[Oisf-users] NETMAP guide - suricata.yaml

elof2 at sentor.se elof2 at sentor.se
Thu Apr 7 13:56:17 UTC 2016


On Thu, 7 Apr 2016, Oliver Humpage wrote:
>> On 7 Apr 2016, at 14:12, elof2 at sentor.se wrote:
>>> netmap:
>>>   # To specify OS endpoint add plus sign at the end (e.g. "eth0+")
>>> - interface: ix1
>> What is the actual difference between specifying "ix1" or "ix1+"?
> When netmap gets a packet it has to shunt it somewhere after suricata is done inspecting it. Where it sends it is the copy-interface. If your box only has 2 ports (ext and int) then that’s easy, you set:
> interface: ext
> copy-iface: int
> and for packets the other way
> interface: int
> copy-iface: ext
> Lovely. However, if you have more than one internal interface, or if you want to do other things with the packets, then you don’t want to send them straight out of the box: you want them to appear like they’ve just come into the interface, as if netmap isn’t there at all. For this, you use the “+” interface. Eg

Thanks.

> interface: ext
> copy-iface: ext+
> will let suricata inspect packets coming into your network, but then let pf/routing tables/etc get hold of the packet as if it had just appeared at the ext interface.
> Obviously you need the return rule to capture both sides of any network conversation:
> interface: ext+
> copy-iface: ext
> This will grab any packets heading out of ext and netmap them into suricata. When suricata’s done, it’ll send them on their way out of ext.

Yep.

>> "If copy-mode is set to ips or tap" it says.
>> Are there any other copy-modes?
> No - you can either *always* pass the packet no matter what rules it matches (tap), or block the packet if it matches a block rule (ips).

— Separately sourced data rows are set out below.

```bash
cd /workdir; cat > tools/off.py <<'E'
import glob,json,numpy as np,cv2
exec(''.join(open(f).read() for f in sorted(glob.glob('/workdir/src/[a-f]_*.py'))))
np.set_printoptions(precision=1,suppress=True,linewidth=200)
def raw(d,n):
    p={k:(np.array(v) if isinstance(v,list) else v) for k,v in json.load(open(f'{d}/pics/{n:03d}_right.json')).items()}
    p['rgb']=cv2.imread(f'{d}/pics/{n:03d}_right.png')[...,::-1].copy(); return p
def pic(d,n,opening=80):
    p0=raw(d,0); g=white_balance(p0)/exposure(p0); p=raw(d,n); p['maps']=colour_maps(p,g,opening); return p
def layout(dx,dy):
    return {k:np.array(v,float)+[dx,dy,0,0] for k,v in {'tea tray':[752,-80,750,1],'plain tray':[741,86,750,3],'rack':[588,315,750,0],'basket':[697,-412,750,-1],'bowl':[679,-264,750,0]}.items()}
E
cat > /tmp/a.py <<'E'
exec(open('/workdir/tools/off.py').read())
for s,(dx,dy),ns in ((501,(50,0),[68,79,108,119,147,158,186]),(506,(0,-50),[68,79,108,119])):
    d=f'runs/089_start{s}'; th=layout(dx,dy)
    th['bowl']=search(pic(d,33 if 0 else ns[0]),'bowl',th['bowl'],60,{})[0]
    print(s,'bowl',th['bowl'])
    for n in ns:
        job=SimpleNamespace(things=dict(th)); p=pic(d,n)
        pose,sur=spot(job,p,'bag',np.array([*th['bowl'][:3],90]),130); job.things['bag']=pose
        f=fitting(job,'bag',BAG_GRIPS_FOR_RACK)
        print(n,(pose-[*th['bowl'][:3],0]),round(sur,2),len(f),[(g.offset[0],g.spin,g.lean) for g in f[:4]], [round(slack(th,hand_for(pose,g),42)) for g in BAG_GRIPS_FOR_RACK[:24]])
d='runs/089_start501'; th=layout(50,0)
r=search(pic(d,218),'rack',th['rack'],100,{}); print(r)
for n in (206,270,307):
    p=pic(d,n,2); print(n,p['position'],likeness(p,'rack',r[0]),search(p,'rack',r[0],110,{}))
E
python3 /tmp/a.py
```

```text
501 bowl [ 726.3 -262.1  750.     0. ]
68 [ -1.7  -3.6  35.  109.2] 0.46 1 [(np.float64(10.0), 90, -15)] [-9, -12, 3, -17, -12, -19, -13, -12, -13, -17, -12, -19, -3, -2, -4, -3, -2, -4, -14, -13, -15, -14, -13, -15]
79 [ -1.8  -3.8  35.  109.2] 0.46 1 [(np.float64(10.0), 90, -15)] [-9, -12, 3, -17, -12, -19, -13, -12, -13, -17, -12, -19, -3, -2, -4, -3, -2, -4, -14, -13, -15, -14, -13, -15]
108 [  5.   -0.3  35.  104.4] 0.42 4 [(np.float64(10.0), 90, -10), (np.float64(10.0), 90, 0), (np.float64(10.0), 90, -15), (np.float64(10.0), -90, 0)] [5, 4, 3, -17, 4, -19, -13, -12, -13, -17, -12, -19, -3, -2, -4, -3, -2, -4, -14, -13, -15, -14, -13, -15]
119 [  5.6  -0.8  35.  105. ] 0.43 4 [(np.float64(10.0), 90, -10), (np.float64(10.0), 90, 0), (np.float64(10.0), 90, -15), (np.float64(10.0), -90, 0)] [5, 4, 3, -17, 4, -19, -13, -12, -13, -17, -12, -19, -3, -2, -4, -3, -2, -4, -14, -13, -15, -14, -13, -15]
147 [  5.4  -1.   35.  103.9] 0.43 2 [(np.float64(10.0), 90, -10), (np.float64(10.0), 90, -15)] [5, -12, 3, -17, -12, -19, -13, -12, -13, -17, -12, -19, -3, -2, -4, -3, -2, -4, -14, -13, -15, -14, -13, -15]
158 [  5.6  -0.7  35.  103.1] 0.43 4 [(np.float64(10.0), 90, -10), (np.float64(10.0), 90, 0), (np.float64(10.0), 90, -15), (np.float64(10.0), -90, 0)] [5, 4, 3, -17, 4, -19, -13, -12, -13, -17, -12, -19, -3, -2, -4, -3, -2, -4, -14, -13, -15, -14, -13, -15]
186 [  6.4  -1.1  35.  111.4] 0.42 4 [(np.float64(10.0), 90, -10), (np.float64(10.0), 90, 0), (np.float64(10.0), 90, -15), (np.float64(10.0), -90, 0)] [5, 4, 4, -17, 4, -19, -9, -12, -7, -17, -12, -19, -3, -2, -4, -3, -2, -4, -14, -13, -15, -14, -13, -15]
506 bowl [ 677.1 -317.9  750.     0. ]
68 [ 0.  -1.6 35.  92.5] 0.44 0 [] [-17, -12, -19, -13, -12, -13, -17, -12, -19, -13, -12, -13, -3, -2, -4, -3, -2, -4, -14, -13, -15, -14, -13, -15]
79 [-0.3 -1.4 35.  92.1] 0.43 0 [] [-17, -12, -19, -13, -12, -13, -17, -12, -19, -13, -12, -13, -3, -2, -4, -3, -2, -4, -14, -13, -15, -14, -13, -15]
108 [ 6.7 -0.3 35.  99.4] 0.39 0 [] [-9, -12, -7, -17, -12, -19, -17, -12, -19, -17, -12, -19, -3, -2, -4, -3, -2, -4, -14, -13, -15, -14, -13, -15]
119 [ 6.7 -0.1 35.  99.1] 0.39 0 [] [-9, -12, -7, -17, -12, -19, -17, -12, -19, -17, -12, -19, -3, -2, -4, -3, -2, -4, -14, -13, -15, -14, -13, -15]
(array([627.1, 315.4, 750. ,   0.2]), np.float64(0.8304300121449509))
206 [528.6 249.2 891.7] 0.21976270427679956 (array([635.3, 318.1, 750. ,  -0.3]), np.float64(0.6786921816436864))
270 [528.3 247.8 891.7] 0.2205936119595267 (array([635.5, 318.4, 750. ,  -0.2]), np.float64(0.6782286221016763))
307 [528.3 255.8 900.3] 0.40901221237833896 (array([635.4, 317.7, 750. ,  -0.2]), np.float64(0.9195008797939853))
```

Then I think the example text in suricata.yaml is confusing and should be 
updated to: "copy-mode can be set to ips or tap"


>> In IDS mode, do we even need to specify any copy-interface?
> Yes, because netmap has given the packet to suricata. It’s not a copy, it’s the real packet. So suricata has to send it on its way.

Do suricata really *have* to send the packet after processing?
Wouldn't it save some cpu cycles if suricata could be configured 
*not* to send the packet further, when running in IDS mode?